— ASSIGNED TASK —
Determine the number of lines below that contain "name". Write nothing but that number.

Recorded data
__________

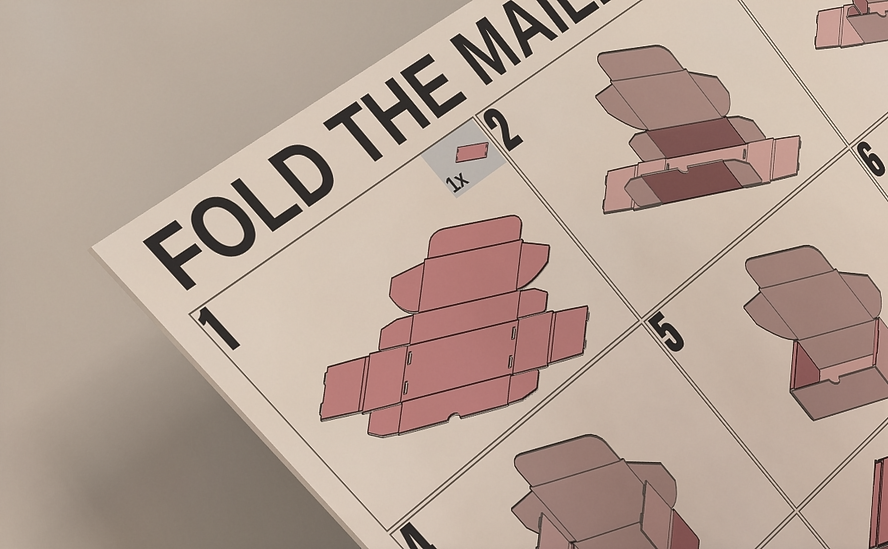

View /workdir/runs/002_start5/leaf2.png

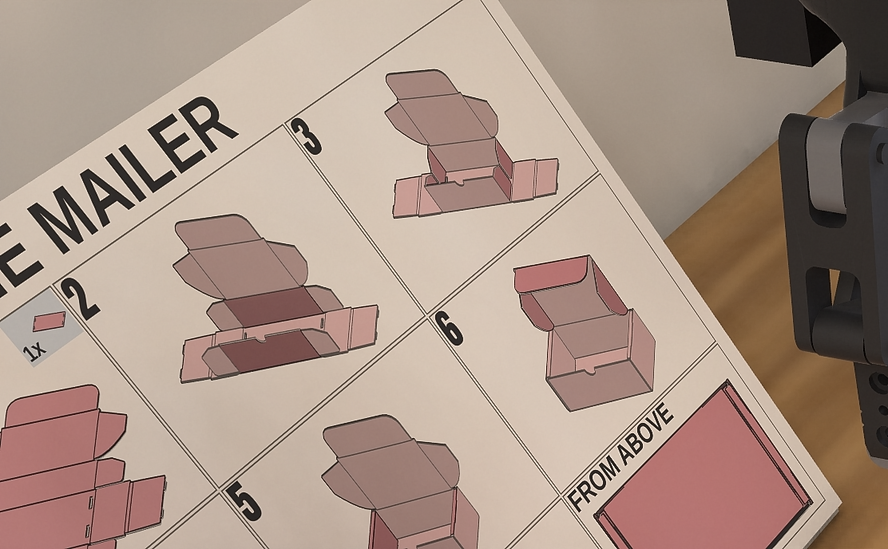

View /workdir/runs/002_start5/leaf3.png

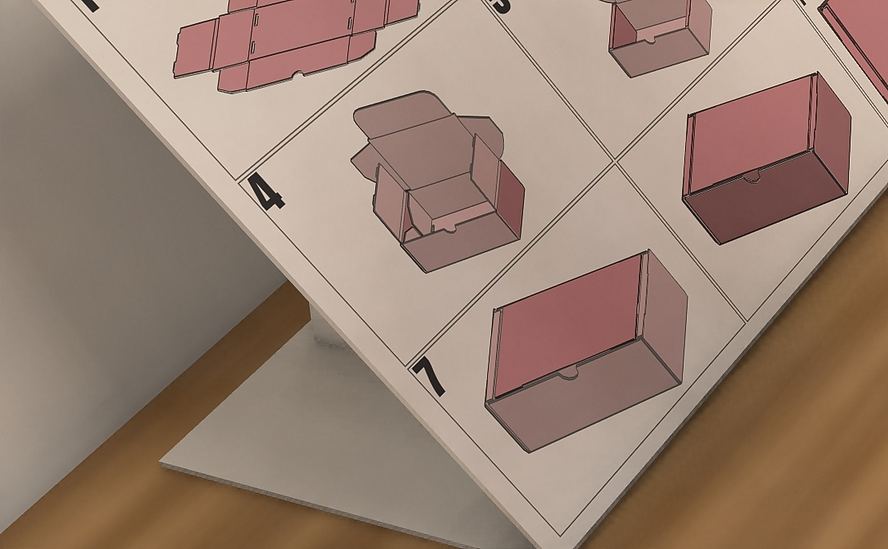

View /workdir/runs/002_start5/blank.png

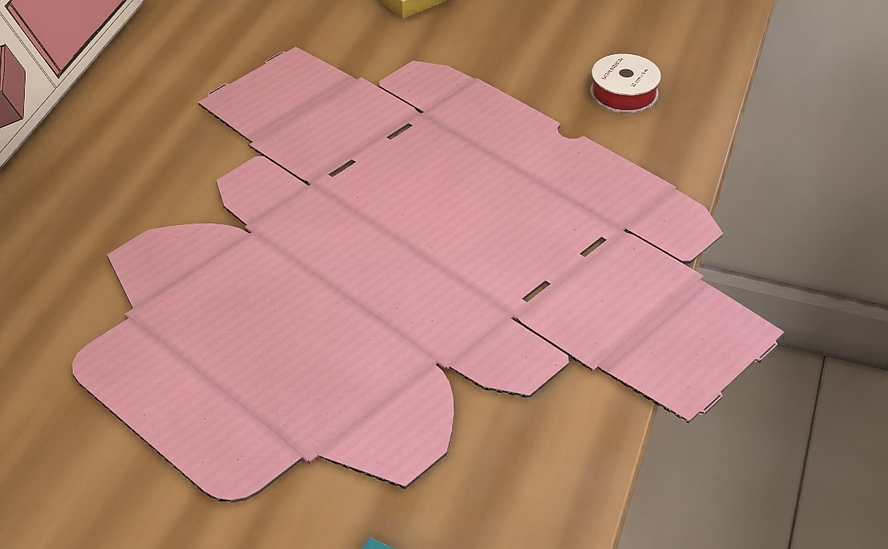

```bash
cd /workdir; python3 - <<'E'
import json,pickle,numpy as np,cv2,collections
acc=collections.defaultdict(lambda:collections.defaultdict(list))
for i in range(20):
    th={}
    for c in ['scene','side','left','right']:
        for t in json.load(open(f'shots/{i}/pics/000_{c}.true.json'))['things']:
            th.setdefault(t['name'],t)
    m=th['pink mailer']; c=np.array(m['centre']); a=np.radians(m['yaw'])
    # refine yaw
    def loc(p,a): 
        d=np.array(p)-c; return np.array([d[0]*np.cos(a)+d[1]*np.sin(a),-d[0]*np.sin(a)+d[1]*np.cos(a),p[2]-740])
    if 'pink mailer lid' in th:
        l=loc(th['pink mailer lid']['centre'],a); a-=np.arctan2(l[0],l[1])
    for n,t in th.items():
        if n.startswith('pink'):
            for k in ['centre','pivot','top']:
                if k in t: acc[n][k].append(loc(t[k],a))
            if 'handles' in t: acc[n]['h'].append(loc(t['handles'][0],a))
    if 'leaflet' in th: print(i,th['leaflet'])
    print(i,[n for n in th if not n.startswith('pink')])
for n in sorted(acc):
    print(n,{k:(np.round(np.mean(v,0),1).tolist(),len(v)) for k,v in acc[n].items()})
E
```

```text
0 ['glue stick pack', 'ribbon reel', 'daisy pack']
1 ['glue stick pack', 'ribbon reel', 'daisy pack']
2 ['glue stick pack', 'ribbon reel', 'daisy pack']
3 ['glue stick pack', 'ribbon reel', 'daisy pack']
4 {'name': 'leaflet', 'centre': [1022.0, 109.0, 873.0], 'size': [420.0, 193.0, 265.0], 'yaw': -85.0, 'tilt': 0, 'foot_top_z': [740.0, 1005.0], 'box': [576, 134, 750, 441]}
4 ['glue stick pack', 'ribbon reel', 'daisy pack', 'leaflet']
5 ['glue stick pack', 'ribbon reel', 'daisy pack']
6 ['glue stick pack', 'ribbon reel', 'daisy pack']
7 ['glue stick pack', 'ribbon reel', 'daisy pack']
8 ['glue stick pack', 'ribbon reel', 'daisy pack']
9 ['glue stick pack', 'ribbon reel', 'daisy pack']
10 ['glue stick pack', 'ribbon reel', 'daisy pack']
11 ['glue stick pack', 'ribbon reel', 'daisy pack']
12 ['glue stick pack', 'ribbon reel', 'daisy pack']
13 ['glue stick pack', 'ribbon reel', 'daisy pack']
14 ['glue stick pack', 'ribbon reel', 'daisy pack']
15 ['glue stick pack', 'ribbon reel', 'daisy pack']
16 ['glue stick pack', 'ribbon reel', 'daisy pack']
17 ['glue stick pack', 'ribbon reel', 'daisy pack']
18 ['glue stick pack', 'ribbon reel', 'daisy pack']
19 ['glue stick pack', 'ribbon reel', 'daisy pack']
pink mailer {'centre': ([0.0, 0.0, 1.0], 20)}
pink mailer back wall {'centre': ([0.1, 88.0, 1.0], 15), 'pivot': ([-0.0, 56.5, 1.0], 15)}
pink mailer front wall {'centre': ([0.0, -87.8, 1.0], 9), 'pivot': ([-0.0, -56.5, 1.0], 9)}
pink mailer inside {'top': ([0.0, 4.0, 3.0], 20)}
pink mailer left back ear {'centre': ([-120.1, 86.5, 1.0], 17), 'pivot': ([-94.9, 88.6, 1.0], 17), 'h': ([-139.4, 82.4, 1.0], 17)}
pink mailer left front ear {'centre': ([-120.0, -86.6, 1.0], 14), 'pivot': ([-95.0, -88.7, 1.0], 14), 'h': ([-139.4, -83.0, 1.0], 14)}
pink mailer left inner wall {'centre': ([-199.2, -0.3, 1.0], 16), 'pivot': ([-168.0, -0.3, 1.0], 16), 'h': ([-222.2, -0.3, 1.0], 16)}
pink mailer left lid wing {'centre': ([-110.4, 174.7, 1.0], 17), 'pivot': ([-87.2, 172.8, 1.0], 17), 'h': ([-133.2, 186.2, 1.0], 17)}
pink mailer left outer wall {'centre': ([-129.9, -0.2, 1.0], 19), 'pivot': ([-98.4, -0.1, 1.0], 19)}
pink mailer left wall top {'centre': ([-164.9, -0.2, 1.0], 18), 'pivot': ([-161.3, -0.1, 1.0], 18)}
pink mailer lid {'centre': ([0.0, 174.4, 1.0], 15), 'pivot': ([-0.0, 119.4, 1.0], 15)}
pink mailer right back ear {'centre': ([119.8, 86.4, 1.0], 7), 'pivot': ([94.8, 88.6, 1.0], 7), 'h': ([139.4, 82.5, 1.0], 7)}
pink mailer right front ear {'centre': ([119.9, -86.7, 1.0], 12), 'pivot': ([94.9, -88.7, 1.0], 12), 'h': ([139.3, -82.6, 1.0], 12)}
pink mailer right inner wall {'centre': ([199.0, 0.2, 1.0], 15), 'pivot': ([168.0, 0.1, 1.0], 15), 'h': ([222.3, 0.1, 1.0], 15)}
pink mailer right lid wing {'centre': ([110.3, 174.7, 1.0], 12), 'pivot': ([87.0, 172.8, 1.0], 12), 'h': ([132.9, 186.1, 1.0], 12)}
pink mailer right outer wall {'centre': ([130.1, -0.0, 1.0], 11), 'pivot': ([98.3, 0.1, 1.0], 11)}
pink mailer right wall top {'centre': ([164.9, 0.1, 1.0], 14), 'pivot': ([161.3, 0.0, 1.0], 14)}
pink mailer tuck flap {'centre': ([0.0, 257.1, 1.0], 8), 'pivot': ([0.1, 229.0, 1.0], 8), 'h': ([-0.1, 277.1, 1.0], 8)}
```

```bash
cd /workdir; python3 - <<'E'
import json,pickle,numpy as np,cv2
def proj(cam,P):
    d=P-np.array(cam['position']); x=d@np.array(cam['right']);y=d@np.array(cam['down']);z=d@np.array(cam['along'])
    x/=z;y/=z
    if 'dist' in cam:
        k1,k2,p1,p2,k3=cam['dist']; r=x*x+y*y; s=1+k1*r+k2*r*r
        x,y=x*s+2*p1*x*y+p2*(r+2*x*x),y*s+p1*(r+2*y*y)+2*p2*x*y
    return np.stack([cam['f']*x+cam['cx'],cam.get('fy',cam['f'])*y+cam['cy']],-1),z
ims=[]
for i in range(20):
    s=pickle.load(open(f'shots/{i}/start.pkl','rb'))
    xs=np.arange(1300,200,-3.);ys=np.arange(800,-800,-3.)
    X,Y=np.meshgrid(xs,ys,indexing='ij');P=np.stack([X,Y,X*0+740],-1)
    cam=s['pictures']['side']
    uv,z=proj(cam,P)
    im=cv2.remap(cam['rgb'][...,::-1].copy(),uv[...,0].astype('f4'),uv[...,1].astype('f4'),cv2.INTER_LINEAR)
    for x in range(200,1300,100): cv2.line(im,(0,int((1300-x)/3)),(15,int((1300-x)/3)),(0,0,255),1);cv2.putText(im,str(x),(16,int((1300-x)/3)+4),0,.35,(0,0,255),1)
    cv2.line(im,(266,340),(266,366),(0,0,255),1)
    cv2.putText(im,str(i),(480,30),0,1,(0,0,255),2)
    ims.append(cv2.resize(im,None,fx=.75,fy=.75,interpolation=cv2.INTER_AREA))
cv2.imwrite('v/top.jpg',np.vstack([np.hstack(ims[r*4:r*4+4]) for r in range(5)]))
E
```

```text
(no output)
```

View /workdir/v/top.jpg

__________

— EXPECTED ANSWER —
2